Fort de ses contrats de licence avec les grands constructeurs automobiles, Navteq commercialise maintenant le droit d’être présent dans sa base. Ainsi, hier Navteq se serait damné pour disposer d’une base parfaitement à jour des magasins du groupe CARREFOUR, aujourd’hui, Navteq fort de sa très forte pénétration du marché de l’automobile, et de la maturité du marché de GPS personnel, renverse la vapeur et va proposer à ce même groupe de pouvoir être présent dans sa base contre le paiement d’un « droit d’affichage ».

En contrepartie de cette participation financière l’enseigne pourra mettre à jour sa propre base de points de vente dans la base Navteq, mais également fournir des renseignements à valeur ajoutée comme les horaires d’ouvertures, les coordonnées téléphoniques, … Une véritable logique de vente d’espace publicitaire.

Les bases cartographiques urbaines sont devenues des media.

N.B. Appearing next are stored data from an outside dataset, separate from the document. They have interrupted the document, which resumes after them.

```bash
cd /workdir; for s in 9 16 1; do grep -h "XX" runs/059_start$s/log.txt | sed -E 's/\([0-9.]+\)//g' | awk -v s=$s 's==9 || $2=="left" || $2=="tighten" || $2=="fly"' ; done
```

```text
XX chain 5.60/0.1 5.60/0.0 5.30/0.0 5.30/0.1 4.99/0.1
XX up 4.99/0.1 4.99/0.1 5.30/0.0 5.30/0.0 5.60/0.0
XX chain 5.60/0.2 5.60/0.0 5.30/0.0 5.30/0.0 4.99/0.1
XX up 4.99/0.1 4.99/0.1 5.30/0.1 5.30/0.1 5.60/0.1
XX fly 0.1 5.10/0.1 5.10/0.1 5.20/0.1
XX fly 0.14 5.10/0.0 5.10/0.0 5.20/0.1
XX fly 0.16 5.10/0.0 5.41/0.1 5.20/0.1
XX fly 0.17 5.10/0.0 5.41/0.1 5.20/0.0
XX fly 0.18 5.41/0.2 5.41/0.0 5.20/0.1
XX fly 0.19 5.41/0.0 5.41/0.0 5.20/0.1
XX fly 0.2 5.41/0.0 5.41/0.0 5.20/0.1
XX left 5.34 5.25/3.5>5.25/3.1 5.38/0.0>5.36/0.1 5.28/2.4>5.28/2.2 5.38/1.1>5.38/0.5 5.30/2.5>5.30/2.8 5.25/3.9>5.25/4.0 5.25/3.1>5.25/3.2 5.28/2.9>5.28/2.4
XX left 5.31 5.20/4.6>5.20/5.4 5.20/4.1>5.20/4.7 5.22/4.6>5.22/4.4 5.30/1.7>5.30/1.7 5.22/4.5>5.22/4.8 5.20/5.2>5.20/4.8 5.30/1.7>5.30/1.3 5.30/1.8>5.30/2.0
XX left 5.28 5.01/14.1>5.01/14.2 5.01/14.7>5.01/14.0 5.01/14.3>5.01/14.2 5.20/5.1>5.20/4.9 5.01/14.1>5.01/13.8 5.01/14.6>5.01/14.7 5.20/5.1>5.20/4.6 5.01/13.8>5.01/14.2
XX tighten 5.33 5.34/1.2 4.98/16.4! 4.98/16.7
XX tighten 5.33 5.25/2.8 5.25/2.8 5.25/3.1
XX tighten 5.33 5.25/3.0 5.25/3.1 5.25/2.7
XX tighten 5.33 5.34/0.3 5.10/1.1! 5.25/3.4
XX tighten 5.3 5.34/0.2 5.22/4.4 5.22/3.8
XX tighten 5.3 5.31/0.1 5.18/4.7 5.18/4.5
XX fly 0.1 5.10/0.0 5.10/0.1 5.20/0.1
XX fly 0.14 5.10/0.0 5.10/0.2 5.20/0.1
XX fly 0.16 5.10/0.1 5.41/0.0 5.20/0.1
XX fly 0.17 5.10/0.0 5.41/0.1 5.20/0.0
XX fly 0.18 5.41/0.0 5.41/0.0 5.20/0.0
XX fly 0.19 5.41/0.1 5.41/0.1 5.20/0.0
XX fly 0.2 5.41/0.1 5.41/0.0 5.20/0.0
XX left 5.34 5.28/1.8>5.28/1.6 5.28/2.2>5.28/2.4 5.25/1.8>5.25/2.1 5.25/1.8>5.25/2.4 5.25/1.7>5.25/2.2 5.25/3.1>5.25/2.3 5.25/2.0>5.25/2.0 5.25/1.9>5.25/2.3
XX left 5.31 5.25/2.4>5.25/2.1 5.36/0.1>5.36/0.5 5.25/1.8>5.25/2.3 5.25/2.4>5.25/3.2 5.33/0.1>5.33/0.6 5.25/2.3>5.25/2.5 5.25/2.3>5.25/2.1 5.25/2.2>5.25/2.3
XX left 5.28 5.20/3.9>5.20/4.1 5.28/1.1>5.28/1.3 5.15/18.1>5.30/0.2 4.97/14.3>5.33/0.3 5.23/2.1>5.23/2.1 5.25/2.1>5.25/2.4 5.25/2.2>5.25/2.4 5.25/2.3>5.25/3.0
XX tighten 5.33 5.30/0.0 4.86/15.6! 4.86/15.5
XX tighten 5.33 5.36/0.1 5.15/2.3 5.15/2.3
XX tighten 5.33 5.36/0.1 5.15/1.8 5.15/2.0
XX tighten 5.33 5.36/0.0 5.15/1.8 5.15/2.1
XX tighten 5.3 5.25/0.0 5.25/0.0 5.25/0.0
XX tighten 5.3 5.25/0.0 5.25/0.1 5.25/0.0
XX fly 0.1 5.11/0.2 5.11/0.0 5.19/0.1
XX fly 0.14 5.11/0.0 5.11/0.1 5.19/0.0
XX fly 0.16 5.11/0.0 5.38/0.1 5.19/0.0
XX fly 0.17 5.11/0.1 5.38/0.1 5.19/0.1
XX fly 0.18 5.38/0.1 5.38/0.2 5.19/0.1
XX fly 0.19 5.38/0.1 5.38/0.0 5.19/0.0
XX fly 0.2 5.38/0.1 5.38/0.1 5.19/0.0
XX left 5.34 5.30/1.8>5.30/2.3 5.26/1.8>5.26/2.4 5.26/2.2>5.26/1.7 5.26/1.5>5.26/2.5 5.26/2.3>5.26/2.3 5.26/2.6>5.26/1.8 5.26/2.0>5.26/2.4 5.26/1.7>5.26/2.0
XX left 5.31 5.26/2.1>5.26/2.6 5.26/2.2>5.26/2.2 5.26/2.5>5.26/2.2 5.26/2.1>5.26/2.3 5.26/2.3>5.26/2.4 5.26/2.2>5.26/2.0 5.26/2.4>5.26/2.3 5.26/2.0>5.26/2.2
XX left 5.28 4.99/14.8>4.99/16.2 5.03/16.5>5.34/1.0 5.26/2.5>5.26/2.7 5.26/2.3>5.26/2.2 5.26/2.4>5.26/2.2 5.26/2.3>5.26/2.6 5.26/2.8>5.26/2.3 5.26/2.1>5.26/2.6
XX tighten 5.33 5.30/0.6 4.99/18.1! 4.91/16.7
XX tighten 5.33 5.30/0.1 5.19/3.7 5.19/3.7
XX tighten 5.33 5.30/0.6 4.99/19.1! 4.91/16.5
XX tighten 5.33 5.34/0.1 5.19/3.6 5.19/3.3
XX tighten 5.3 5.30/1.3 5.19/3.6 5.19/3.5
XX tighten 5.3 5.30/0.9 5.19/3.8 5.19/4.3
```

Ce ne sont ni Google, ni TomTom qui démentiront ce point de vue, puisque chacun d’eux s’est lancé à sa façon dans cette vente d’espace publicitaire cartographique. Google, en pariant sur le local search, et en commercialisant le droit d’apparaitre en permanence ou sur critère sur la carte affichée pour l’internaute, et TomTom en se lançant dans la même course aux contenus à valeur ajoutée que Navteq.

TomTom annonçait la semaine dernière le lancement de son initiative d’information trafic en partenariat avec Vodafone sur les Pays-Bas, et commercialisant comme Navteq le droit d’apparaître comme POIs sur les cartes de ses GPS portables.